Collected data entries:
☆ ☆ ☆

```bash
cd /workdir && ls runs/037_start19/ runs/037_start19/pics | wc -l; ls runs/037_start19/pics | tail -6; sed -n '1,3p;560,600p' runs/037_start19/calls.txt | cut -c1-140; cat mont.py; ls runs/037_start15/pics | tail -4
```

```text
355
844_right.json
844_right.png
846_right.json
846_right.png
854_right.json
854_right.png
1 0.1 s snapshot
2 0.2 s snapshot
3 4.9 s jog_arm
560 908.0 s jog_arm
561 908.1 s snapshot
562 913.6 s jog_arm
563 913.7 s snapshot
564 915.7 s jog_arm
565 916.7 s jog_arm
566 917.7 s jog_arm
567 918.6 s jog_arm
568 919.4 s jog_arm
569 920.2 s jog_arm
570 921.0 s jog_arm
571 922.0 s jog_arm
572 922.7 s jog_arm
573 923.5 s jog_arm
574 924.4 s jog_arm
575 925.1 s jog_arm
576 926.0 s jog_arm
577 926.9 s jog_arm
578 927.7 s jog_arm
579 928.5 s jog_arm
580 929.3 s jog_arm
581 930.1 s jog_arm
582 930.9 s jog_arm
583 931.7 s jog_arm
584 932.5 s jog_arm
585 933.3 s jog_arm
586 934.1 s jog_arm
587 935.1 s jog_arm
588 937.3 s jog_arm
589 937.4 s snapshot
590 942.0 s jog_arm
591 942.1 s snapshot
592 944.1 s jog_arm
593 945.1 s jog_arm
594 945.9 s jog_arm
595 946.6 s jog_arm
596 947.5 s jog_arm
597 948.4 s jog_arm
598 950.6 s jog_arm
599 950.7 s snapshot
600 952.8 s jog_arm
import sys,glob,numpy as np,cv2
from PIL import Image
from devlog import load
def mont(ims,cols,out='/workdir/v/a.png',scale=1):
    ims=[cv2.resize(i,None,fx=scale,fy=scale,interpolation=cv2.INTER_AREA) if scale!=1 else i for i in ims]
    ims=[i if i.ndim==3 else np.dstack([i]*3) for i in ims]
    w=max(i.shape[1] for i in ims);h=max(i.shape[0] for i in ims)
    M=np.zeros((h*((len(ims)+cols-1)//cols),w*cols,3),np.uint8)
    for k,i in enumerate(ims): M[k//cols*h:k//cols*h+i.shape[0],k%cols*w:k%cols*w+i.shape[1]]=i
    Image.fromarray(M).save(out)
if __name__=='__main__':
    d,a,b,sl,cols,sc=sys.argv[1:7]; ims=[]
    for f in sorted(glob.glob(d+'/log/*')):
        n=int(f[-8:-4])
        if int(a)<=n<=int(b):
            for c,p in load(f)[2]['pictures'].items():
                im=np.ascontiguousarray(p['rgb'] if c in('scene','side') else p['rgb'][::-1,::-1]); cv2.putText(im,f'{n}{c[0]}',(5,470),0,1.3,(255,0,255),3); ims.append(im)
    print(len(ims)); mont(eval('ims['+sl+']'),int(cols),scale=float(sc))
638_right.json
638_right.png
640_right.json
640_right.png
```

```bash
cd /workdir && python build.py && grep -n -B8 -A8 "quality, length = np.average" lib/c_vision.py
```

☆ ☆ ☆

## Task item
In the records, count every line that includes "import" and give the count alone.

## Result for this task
3